The practical impact for defense counsel is twofold. First, the MOU should reduce the risk of duplicative enforcement, where both agencies bring parallel actions against the same conduct under different legal theories. Second, the MOU’s harmonization of definitions — particularly around security futures, security-based swaps, and the boundary between securities and commodities — should narrow the jurisdictional gray zone that has been the source of so much enforcement uncertainty.

For companies currently under investigation by both agencies, the MOU creates an opportunity to argue that the matter should be resolved by one regulator, not both — and to invoke the harmonization framework as evidence that the agencies themselves recognize the inefficiency of parallel proceedings.

The innovation exemption

The Division of Trading and Markets is developing what it calls an “innovation exemption” — a framework that would allow platforms using distributed ledger technology to experiment with trading tokenized securities outside the full weight of traditional market structure rules, while permanent regulations are developed.
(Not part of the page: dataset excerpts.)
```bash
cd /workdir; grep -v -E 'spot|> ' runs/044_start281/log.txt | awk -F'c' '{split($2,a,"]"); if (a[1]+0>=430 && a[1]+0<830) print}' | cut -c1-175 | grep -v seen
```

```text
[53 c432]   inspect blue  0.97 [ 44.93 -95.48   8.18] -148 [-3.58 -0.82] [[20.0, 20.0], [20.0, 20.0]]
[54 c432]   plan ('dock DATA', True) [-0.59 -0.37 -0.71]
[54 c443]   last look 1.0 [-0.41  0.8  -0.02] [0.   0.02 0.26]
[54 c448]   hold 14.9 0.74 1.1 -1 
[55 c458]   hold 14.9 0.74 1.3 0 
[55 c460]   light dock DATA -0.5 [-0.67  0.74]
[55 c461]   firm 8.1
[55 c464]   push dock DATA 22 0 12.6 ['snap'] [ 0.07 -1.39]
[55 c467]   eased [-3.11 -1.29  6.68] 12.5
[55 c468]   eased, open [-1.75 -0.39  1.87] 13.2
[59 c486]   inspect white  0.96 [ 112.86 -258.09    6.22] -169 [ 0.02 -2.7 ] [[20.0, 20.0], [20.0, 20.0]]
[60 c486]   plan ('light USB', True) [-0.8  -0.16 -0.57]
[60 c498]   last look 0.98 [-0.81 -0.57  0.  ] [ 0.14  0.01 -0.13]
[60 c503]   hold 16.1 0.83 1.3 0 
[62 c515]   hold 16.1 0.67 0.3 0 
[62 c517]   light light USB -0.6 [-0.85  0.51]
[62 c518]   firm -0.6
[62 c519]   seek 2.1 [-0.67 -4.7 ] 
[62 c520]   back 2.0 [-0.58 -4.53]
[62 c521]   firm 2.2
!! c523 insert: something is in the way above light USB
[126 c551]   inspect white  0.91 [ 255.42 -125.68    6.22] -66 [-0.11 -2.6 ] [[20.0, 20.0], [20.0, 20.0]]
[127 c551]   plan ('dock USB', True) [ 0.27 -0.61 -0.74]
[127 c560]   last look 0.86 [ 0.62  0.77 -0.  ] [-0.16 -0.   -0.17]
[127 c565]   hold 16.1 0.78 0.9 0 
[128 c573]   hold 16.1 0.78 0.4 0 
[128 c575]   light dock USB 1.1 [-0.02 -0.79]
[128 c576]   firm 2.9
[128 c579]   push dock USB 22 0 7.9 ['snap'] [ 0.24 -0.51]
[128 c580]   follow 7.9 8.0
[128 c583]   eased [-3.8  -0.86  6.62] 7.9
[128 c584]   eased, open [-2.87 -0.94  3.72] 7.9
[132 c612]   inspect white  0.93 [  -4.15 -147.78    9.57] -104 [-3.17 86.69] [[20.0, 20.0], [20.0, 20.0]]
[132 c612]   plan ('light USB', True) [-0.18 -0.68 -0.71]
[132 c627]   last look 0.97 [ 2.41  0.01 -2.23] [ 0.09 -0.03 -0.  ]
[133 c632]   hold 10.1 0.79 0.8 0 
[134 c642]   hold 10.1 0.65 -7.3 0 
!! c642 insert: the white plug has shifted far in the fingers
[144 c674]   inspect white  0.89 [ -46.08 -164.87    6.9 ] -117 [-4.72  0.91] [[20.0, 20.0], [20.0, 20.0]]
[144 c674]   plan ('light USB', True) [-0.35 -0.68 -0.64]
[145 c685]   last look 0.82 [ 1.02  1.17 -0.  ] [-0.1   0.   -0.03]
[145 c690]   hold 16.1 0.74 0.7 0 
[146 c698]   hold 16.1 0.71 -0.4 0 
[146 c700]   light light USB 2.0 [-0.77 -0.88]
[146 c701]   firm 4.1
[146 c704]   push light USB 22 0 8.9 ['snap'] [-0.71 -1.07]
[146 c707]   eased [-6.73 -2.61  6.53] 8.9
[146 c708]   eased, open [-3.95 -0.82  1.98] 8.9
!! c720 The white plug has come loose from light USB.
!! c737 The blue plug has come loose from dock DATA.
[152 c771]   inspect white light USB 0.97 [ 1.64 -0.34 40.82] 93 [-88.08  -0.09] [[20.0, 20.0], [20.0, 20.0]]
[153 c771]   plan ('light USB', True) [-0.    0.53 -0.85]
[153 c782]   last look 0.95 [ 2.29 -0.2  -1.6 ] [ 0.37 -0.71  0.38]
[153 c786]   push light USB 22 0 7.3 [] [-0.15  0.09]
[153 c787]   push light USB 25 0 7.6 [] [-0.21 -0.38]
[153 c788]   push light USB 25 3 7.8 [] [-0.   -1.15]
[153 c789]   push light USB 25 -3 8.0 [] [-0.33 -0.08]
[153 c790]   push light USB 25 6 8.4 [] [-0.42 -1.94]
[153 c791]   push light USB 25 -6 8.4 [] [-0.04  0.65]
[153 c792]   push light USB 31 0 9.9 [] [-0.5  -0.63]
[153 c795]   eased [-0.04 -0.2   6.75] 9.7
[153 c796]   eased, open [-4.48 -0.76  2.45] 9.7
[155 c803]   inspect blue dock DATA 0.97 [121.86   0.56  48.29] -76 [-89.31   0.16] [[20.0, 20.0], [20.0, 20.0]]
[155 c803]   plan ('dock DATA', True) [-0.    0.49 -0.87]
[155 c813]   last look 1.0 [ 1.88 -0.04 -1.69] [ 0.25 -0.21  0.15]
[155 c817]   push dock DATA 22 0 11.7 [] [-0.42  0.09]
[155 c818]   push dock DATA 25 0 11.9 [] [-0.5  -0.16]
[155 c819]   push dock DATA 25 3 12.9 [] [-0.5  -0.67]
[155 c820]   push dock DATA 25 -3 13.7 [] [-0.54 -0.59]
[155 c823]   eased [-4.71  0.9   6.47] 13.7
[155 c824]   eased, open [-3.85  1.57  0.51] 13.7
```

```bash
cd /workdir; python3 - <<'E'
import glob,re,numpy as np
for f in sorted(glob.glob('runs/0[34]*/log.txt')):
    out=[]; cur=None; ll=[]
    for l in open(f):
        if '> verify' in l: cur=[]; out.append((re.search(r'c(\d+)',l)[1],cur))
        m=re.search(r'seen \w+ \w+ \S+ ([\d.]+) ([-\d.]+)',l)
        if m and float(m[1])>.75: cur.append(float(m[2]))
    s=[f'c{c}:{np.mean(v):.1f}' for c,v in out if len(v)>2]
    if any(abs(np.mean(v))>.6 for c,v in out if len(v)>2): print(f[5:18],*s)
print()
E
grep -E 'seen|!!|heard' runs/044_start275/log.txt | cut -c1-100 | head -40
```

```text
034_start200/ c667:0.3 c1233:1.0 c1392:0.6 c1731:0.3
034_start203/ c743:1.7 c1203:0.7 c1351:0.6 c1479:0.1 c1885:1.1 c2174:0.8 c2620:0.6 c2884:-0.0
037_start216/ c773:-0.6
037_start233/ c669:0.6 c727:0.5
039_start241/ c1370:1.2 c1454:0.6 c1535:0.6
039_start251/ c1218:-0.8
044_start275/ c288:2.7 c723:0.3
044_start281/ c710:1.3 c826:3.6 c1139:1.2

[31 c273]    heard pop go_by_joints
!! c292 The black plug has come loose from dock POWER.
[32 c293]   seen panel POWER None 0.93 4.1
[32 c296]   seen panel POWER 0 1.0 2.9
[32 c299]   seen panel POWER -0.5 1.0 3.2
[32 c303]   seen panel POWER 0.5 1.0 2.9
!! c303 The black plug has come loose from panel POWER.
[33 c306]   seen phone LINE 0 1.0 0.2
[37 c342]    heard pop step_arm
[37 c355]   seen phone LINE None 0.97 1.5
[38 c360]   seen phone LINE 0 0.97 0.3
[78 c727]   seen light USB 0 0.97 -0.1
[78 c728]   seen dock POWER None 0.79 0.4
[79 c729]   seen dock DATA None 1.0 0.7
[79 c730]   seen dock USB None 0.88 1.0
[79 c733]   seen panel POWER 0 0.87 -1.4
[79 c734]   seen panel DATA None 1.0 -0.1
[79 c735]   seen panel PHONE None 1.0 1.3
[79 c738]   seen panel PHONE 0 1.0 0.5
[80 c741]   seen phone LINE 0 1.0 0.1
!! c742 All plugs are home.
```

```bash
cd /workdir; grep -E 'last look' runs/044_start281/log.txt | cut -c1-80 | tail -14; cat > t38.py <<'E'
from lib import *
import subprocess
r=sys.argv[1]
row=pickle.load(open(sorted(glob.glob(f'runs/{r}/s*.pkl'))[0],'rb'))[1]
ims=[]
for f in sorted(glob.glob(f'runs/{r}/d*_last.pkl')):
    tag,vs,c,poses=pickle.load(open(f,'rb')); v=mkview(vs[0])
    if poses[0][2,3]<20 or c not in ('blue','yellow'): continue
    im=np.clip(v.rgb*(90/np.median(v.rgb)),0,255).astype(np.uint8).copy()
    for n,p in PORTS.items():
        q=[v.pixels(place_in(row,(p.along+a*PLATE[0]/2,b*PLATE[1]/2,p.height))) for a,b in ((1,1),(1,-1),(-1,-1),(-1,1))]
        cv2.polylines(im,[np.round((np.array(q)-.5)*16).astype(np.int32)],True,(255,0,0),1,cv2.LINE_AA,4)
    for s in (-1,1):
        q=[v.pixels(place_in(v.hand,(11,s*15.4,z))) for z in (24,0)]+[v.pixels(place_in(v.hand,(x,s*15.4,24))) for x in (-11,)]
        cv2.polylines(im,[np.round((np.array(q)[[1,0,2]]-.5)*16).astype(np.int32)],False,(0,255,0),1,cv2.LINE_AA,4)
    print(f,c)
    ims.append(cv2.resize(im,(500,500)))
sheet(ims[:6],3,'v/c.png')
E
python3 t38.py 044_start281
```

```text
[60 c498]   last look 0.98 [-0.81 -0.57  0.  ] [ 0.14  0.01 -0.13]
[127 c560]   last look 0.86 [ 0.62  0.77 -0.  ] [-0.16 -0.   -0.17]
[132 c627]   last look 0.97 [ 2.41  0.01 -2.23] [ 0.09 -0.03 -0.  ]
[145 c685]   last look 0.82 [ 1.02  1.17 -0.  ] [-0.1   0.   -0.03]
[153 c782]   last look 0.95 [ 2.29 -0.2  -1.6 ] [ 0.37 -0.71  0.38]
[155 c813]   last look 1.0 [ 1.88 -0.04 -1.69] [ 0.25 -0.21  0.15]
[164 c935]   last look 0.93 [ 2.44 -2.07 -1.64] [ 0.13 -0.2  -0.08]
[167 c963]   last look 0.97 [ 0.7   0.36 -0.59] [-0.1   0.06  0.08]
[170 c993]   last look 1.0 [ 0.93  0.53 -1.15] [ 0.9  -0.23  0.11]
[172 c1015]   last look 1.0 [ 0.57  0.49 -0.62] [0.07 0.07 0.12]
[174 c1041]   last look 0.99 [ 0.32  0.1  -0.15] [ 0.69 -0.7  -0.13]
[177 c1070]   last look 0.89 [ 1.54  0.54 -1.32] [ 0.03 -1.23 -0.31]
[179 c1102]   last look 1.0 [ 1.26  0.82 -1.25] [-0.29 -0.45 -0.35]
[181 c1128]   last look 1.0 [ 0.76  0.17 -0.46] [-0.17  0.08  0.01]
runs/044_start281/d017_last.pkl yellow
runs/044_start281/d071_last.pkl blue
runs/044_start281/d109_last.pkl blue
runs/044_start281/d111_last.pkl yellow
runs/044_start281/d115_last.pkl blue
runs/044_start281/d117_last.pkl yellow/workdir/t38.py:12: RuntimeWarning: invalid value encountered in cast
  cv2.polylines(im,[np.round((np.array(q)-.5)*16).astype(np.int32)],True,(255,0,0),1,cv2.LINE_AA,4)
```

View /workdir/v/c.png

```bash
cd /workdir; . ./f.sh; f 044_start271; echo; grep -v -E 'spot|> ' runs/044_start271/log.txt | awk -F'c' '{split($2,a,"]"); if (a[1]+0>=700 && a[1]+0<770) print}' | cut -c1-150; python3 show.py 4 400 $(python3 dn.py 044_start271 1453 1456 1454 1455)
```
The details remain to be worked out, but the concept signals a regulatory posture that is fundamentally different from the prior approach.

For companies that were penalized under the prior regime for failing to comply with rules that the Commission now acknowledges may not fit — the irony is bitter but the practical lesson is clear. The regulatory environment has changed. The arguments available to defense counsel have expanded. And the window for using those arguments is open now.

What companies and counsel should do

If you have a pending investigation: Request a meeting with Enforcement staff to discuss the interpretive release’s application to your matter. Frame the conversation around the taxonomy, the transformation doctrine, and the Commission’s stated policy shift. If the asset at issue is not a security under the new framework, ask for the investigation to be closed.

If you have received a Wells notice: Your Wells submission should lead with the interpretive release. Integrate the taxonomy analysis, the transformation doctrine, and the Commission’s public repudiation of regulation by enforcement. The three-commissioner consensus that the prior approach was wrong is not just helpful context — it is a statement about how the current Commission views the very theory under which your client was investigated.

If you are in active litigation: Evaluate whether a motion to dismiss or a request for voluntary dismissal is appropriate in light of the changed regulatory framework. The SEC has voluntarily dismissed crypto cases in recent months. If your case rests on a legal theory that the Commission has now publicly abandoned, the staff may be receptive to a resolution that avoids an adverse precedent.

If you have not been contacted but were operating in the gray zone: The interpretive release is a compliance roadmap. Analyze your token, your platform, and your activities against the five-category taxonomy. If you are in a non-security category, document that analysis and preserve it. If you are in a gray area, engage with the Commission proactively — Corp Fin has signaled an open-door policy, and the Crypto Task Force is actively seeking industry input.

The regulatory pendulum has swung. For digital asset companies and their defense counsel, the opportunity to reshape pending matters and establish compliant pathways forward will not last indefinitely. The time to act is now.


Ashwin J. Ram is a partner at Buchalter LLP in Los Angeles, where his practice includes cryptocurrency and blockchain-related defense matters, securities litigation, and government investigations. He is admitted to practice in California, New York, Illinois, and the District of Columbia.